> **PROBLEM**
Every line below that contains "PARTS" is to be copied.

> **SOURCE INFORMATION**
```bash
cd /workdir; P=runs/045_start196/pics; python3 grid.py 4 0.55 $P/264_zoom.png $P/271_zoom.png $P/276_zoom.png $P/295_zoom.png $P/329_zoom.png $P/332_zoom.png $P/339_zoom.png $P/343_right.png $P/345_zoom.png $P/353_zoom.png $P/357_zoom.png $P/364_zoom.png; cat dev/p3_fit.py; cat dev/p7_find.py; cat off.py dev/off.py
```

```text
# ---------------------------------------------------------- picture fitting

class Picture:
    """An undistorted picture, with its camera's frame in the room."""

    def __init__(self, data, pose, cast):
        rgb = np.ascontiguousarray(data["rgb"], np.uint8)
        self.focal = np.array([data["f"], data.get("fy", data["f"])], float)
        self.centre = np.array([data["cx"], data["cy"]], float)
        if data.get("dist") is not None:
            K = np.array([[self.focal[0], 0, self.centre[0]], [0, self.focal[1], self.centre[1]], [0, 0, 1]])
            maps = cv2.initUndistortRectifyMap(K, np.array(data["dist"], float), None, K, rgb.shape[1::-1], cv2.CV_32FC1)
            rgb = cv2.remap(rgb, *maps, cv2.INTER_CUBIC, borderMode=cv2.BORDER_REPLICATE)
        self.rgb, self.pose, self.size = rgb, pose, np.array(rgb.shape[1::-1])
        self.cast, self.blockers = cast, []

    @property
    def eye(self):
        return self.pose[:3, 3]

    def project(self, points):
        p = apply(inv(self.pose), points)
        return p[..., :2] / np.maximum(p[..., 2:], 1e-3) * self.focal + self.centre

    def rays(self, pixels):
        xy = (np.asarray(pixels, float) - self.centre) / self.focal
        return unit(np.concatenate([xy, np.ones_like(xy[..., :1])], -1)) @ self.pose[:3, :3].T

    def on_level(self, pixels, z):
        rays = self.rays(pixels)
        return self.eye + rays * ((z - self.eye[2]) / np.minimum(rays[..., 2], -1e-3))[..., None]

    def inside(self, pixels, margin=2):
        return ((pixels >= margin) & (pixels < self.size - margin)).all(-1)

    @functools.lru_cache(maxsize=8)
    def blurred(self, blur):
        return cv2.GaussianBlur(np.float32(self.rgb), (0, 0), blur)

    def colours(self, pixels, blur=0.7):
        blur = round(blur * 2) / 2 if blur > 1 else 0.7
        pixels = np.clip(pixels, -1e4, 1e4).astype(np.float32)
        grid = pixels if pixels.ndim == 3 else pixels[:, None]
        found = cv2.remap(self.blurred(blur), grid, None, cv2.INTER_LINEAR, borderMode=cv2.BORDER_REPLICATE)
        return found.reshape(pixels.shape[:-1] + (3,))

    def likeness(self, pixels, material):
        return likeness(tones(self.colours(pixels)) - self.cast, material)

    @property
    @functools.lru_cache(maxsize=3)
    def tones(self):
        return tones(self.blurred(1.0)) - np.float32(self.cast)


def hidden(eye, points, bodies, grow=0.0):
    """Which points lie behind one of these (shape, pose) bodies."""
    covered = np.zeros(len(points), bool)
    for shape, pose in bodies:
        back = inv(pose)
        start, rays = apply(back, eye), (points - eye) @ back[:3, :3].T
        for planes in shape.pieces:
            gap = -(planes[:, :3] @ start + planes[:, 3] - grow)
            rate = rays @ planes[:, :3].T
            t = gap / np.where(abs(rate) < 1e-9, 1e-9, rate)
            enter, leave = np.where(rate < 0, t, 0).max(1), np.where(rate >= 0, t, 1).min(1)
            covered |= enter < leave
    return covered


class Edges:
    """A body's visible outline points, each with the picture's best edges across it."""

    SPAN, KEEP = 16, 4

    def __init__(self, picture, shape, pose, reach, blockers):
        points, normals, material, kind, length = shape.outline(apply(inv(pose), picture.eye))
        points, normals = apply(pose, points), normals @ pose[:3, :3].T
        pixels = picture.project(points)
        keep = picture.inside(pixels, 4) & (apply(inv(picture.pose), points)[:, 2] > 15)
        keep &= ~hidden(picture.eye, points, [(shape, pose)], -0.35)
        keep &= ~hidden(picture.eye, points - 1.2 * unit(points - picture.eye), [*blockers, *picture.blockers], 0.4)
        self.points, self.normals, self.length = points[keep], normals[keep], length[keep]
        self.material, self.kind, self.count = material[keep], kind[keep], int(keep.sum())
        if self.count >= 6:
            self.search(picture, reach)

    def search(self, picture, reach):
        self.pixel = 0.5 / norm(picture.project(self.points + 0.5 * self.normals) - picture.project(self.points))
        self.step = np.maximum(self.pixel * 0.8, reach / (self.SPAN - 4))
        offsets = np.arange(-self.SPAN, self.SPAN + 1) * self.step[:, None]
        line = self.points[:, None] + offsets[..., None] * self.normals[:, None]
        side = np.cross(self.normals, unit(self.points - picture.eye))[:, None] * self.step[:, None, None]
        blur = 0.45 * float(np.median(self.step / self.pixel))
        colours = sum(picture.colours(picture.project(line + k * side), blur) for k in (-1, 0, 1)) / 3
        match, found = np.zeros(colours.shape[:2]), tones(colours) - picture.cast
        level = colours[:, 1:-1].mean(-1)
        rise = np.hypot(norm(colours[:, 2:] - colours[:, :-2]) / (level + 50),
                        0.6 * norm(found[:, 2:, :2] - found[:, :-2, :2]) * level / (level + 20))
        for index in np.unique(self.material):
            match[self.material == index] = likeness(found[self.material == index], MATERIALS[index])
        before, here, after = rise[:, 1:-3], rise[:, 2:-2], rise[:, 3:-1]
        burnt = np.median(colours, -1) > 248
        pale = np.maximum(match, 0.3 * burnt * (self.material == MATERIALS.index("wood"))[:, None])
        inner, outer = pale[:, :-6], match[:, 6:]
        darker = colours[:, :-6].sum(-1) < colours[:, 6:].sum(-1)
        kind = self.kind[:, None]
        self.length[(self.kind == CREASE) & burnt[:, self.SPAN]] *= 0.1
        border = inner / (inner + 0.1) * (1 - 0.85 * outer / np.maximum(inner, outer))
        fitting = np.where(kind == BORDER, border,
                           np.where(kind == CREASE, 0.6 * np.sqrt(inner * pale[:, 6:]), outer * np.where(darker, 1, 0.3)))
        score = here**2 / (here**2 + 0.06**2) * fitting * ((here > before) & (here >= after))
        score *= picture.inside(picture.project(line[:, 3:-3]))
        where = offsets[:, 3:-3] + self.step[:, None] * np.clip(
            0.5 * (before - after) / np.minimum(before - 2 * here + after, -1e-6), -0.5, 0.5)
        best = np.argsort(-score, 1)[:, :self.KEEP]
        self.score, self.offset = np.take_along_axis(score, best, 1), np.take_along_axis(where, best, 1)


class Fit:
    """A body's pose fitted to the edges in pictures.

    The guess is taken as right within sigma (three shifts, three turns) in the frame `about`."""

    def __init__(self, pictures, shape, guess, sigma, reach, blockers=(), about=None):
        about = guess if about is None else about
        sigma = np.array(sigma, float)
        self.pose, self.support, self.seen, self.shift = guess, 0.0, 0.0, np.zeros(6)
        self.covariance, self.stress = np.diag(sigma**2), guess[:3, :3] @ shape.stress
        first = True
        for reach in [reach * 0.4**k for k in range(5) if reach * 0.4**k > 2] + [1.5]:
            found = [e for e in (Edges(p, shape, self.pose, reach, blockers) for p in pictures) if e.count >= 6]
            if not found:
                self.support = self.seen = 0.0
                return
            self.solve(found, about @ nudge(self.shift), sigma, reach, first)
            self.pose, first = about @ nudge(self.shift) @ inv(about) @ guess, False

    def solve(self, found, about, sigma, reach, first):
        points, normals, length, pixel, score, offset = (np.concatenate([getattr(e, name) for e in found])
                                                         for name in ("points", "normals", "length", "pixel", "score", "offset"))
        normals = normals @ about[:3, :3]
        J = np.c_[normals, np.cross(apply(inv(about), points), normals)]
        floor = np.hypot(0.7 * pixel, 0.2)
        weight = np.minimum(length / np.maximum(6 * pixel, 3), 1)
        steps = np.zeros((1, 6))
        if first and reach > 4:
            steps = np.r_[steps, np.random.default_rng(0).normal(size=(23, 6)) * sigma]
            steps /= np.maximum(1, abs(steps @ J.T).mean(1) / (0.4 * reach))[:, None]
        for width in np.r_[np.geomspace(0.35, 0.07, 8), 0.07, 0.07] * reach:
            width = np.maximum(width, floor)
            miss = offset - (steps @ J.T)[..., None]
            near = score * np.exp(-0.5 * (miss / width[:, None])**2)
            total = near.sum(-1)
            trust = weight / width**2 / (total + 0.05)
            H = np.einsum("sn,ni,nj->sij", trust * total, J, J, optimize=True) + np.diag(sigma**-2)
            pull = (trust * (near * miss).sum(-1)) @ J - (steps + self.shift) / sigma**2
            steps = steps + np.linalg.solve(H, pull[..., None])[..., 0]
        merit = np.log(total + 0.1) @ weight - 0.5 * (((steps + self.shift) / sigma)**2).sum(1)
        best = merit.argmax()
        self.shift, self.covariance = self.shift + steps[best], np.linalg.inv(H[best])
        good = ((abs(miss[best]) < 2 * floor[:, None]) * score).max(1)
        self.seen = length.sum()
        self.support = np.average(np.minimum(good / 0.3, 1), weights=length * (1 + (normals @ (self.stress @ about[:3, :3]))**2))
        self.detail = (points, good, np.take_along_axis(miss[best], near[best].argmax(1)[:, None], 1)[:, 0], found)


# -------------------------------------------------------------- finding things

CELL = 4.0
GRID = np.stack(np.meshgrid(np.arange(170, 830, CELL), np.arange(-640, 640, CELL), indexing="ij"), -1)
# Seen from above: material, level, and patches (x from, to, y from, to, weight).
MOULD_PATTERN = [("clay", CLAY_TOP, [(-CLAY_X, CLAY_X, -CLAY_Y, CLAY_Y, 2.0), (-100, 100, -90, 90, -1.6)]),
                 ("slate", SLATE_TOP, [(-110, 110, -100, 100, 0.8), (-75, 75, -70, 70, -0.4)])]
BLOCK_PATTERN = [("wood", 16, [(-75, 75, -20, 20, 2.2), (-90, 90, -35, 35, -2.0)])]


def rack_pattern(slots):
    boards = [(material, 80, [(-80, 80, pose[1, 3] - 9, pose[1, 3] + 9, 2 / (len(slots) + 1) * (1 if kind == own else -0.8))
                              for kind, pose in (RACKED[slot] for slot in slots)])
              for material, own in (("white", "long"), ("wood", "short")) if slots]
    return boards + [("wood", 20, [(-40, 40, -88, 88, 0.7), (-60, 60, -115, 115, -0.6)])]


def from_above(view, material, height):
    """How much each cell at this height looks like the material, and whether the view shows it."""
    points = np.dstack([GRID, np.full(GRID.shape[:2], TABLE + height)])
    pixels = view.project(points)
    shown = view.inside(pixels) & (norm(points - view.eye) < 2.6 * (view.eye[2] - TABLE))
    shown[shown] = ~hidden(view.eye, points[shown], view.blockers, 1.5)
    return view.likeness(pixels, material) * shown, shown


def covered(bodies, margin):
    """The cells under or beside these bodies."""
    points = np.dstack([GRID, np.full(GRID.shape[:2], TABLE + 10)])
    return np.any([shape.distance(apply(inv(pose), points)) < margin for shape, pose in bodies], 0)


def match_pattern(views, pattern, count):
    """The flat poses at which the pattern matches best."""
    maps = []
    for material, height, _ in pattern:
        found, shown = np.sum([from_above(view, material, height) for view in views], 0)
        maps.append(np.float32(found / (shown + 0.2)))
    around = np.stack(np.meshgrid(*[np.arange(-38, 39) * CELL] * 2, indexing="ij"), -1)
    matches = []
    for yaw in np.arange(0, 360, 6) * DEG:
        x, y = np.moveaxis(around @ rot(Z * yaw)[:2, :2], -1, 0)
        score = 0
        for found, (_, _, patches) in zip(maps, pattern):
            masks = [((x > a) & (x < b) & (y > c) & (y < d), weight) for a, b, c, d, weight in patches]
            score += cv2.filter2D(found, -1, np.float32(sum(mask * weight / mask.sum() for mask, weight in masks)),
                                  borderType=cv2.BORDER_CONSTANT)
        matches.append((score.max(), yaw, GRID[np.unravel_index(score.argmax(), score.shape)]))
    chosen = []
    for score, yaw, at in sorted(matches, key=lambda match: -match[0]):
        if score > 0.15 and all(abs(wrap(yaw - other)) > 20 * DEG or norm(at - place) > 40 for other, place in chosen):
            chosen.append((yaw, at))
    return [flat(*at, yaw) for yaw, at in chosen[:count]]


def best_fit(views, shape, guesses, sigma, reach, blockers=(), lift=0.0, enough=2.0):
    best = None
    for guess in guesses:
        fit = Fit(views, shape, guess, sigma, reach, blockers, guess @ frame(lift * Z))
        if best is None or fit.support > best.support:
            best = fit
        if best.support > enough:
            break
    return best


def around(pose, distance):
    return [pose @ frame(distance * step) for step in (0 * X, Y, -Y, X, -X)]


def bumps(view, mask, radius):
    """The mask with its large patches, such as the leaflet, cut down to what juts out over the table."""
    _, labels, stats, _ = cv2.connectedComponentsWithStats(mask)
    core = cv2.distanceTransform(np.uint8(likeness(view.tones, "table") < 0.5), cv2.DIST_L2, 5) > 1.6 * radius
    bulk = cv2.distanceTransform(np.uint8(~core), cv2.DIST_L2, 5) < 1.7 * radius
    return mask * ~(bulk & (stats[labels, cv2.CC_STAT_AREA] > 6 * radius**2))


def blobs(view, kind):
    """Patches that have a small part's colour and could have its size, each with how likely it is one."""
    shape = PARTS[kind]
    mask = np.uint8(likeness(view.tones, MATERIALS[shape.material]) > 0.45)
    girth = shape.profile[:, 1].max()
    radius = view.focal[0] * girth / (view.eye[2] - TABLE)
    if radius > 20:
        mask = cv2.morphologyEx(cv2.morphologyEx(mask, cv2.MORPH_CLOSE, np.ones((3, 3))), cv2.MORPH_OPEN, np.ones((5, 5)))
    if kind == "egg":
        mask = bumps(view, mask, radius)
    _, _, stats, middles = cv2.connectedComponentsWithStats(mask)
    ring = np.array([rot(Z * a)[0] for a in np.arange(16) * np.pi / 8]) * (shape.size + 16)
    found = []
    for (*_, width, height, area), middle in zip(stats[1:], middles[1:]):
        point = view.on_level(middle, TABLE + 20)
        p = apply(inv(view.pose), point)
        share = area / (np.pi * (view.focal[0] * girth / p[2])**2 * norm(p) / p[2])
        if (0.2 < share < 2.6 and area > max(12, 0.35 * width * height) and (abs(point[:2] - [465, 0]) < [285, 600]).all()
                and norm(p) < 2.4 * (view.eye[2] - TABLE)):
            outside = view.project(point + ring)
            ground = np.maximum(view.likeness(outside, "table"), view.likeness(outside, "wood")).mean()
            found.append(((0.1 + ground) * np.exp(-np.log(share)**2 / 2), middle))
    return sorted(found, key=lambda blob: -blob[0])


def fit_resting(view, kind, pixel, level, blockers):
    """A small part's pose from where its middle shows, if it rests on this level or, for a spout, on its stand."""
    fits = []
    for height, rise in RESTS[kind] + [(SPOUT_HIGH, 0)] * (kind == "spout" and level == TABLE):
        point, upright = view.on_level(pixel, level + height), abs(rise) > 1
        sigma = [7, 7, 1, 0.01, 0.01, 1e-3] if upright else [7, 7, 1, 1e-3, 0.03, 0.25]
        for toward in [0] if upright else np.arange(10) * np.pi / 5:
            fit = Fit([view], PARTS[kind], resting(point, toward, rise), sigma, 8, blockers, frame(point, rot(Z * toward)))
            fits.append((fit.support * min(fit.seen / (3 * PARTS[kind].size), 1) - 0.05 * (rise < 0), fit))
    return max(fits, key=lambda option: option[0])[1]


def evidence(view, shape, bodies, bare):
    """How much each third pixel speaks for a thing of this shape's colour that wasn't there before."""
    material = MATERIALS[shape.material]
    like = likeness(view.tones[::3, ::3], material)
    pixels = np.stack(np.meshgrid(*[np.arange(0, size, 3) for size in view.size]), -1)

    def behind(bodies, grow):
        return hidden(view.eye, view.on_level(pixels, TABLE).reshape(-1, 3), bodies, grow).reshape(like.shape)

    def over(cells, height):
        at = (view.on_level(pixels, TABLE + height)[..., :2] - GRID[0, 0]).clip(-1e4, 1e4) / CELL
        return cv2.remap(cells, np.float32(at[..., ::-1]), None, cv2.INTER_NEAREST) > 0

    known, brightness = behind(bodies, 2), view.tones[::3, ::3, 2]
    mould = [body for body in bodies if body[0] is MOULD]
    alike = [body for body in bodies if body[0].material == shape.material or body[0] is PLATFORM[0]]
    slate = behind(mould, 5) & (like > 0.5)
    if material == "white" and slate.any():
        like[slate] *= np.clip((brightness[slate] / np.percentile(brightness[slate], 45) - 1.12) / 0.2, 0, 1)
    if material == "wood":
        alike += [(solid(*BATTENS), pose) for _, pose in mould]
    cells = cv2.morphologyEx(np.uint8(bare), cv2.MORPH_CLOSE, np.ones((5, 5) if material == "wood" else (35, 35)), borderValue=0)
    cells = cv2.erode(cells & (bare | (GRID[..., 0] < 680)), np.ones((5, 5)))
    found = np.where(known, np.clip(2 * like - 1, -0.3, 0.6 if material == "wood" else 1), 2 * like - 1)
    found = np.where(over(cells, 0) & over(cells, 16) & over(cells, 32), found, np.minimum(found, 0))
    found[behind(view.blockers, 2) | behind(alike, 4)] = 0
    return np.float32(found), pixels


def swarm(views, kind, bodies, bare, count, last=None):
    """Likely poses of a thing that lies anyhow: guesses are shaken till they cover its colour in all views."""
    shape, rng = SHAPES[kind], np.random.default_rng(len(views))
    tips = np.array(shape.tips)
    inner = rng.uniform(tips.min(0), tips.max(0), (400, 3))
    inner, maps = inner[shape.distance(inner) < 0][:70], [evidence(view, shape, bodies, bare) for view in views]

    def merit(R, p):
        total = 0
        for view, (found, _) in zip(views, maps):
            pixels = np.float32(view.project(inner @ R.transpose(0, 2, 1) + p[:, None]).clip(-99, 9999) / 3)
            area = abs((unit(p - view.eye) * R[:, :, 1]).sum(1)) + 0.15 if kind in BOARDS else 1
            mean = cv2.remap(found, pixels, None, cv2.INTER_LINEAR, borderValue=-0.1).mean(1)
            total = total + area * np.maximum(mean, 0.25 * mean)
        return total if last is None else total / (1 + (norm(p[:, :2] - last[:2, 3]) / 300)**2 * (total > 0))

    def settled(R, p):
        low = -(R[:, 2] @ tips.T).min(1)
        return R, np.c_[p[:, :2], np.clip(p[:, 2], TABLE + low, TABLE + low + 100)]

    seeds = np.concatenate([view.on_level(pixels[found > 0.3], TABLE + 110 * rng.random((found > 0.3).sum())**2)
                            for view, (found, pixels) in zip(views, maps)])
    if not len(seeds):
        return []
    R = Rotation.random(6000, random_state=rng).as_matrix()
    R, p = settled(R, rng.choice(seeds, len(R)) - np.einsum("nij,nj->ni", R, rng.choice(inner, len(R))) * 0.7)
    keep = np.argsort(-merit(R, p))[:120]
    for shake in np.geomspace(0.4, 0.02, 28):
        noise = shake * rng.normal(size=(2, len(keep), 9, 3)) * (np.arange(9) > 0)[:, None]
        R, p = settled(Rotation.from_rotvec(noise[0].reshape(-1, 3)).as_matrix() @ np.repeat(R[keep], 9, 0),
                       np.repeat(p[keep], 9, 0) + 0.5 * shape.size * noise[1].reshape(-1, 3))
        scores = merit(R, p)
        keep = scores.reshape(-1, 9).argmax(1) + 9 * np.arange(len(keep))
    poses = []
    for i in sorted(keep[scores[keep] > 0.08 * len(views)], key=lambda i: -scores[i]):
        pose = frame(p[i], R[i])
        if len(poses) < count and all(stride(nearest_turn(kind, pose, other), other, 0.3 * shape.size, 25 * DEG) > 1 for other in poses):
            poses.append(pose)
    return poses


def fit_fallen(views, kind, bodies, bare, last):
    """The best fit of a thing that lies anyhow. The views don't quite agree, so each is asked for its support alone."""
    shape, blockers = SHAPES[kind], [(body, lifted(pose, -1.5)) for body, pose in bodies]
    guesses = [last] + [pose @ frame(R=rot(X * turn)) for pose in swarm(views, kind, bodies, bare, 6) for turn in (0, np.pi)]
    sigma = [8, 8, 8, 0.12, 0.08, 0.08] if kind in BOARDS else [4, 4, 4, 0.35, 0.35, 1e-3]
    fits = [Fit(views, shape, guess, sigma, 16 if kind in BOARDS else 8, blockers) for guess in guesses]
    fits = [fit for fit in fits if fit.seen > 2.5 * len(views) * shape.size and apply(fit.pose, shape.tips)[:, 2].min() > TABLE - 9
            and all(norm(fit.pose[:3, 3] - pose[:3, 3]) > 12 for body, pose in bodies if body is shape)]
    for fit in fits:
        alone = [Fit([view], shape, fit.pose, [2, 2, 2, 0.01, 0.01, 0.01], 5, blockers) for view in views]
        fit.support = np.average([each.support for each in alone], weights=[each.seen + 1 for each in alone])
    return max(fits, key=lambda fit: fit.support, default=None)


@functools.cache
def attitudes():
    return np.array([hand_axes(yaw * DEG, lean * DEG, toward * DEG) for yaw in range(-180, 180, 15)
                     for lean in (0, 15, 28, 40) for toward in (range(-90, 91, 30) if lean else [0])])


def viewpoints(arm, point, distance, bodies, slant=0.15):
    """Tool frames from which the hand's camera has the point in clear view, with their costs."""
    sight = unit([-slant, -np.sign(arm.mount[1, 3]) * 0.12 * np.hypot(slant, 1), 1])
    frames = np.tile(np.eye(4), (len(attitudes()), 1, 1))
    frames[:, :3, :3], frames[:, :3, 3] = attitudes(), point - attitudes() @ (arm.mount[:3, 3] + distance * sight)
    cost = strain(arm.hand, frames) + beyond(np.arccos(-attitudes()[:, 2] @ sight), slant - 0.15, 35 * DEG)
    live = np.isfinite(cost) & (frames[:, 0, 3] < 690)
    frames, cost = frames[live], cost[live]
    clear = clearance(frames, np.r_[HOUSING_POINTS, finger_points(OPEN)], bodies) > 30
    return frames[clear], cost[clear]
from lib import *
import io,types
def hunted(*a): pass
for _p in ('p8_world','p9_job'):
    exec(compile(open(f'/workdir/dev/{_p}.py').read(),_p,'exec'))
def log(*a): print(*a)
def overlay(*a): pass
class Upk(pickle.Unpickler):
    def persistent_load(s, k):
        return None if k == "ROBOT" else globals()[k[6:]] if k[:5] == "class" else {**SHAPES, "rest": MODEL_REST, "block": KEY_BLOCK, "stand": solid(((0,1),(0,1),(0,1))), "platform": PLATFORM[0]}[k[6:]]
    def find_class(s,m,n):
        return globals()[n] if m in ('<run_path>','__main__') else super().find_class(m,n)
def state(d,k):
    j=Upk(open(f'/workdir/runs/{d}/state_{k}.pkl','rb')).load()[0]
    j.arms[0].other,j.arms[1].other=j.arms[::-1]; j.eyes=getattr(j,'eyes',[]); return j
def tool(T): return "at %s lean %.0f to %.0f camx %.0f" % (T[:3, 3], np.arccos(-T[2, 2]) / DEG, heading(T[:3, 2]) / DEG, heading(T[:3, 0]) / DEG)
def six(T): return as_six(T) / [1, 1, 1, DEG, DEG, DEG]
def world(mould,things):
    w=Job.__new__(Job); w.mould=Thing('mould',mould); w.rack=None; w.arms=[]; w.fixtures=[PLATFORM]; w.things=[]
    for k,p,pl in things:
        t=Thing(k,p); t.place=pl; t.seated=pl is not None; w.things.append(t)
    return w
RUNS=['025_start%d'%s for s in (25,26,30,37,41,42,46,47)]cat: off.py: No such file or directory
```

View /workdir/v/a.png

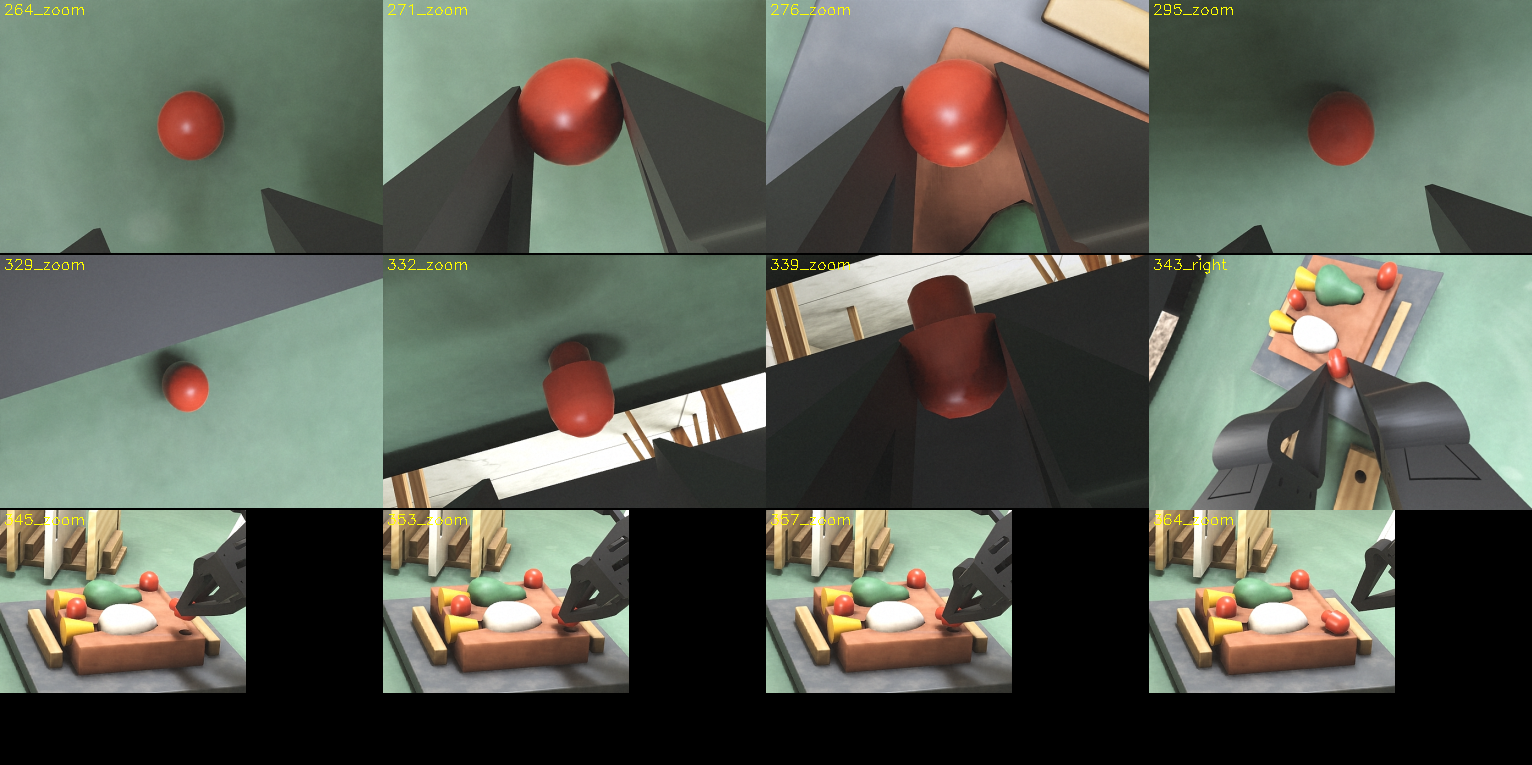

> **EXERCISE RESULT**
    shape = PARTS[kind]
            fit = Fit([view], PARTS[kind], resting(point, toward, rise), sigma, 8, blockers, frame(point, rot(Z * toward)))
            fits.append((fit.support * min(fit.seen / (3 * PARTS[kind].size), 1) - 0.05 * (rise < 0), fit))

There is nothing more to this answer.